First time here? See the original post for the run down.

Thursday, March 3, 2011

day 57: musicianship, connectedness and making the rump jump

Today I had a rehearsal with metheus Bound (for late comers, that's my personal project wherein I write/sing/play guitar), which is always a soothing experience. It's the one environment where I never really feel out of place. I know what I want, I usually know how to articulate it and making the music take shape is one of my great loves. Today we spent about thirty minutes just picking apart one verse, trying to figure out how to make the voice sit in the mix of what was happening. Sometimes in these situations you instantly know what needs to happen - a guitar dropping out, a bass line simplifying, a snare hit changed to a cross-stick - but in this case, as in many, the problem I was hearing was elusive. We were sharing the experience, as in, others agreed there was something not sitting right, but the problem I heard persisted even when the others felt we had reached resolution. 

   Even though these moments represent little bubbles of tension in the rehearsal, these are the moments I rehearse for. The moment where you can reach into that musical intuition and dredge up the elegant solution to a problem only you hear. It's incredibly satisfying when you finally find that one part that needed to alter, the change that leaps you toward an almost perfect accord. Today it was a matter of linking the drum part more finitely to the vocal rhythms and when you find solutions like this, you feel the whole band breathe that collective sigh of relief that tells you you've hit the root of the problem. That's the meat and potatoes to me.

   I also got to hear moments today that also bring a lot of excitement to the rehearsal process. Moments where you feel the band start to actually sound and play like a band. One of the reasons I'm not a fan of 'pickup' gigs (gigs where there is no regular band and you rarely get a chance to rehearse) is that whole uncertainty of the chemistry between you and the other players. Even amongst the most skilled, rehearsal is required to learn the personality of the people you're sharing the stage with. You may successfully pull off the show and the audience may seem none the wiser (although I think musicians in this scene underestimate their audiences in this respect) but you will almost always lack that focussed energy that can only come from knowing your fellow musicians and having absolute faith in where they'll be when beat one rears it's head.

   Our rehearsal previous to this one included a guitarist who had never played with us and new songs that we had never played as a group. This left us sounding dry and a little disjointed, even when we played the songs correctly. This week, as I said, I got to witness that dramatic change that happens when that trust starts to build. I got to hear the songs played as though the drummer had written them. I got to hear the guitarist relax into his role and actually play on his strengths. My bass player of course, Ben, sounds like he always sounds; like he's been playing with me for almost a decade and he knows what I'm going to do and what I want to hear. Heh, well, he sounded like a sleep-deprived version of that. Poor guy.

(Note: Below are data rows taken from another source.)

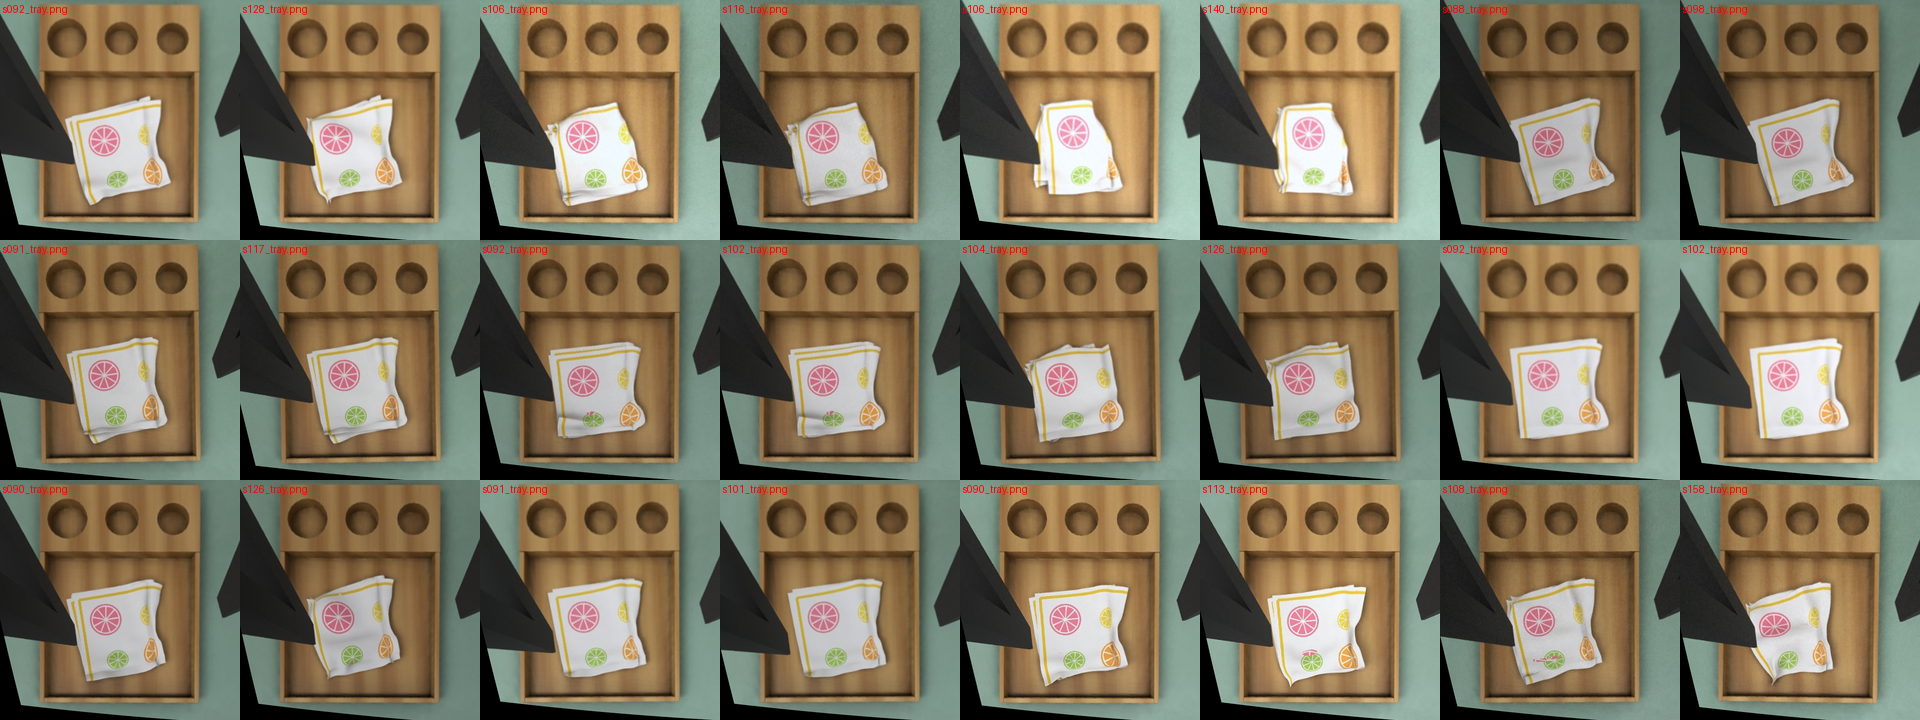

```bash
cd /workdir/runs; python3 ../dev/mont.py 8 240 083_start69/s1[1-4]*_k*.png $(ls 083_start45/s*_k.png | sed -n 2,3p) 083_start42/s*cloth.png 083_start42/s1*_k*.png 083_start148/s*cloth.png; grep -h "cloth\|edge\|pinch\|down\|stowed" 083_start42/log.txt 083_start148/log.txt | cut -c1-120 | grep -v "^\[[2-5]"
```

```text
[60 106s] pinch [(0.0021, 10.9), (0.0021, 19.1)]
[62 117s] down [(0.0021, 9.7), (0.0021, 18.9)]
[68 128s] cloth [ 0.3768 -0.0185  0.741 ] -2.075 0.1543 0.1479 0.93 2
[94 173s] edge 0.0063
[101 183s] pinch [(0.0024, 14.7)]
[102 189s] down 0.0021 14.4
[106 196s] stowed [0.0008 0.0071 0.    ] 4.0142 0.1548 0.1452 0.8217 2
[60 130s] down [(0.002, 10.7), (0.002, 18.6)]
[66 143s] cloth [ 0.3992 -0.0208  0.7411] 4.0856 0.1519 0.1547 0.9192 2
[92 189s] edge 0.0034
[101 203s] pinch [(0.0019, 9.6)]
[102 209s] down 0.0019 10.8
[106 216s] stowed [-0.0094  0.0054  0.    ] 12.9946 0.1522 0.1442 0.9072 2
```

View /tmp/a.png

   I guess I wanted to get into this because sometimes people treat music like an unknowable frontier and yet seem to have a yearning to understand what it is musicians get to experience as part of their craft. This is a glimpse at that. It's about being connected. It's also about knowing the material so well that everything you do comes with fluidity and ease, and yet even that simply facilitates your overarching goal: to connect. 

   The reason I think 'pickup' players underestimate their audiences in this is because they think if they manage to play the song 'correctly' that the audience will be satisfied. In 'Top 40' and weddings bands this has a very predictable outcome. When the audience doesn't dance they blame it on the audience, "oh man, what's with these guys, we're playing all the danciest songs we know!". I've heard this phrase a lot before. What they miss, and what the audience doesn't, is that musicians who aren't connected, who are just playing their parts, will never produce that tightness of groove or that focus of intent that literally picks people up out of their seats and makes them move. Sometimes people will dance just for a song they know, but if you want to see if you really have that infectious feel, play a song that NO one knows and see if they dance. If you can do that then you've reached that point. You've reached the place where your communion with the other musicians is so profound that people not on stage can't help but submit to their toes a-tappin and their rumps a-jumpin. It didn't take me long on the dance circuit to tell the difference, so it's odd to hear so many bands still making excuses.

   Don't get me wrong, there will be times where you lay down the grooviest shit this side of James Brown's coffin and the audience is still glued to their seats. The point is, if you find that happens a lot, it might be time to start shouldering a bit of the responsibility and thinking about how you approach your sets. On that note (segue!), metheus Bound has two killing sets in the works for a March 24th show at Clinton's Tavern. If you're in the Toronto area you should probably be there. This will be their first and last show for quite a while due to my cruise ship departure. Get 'em while they're hot! Day 57, in the bag.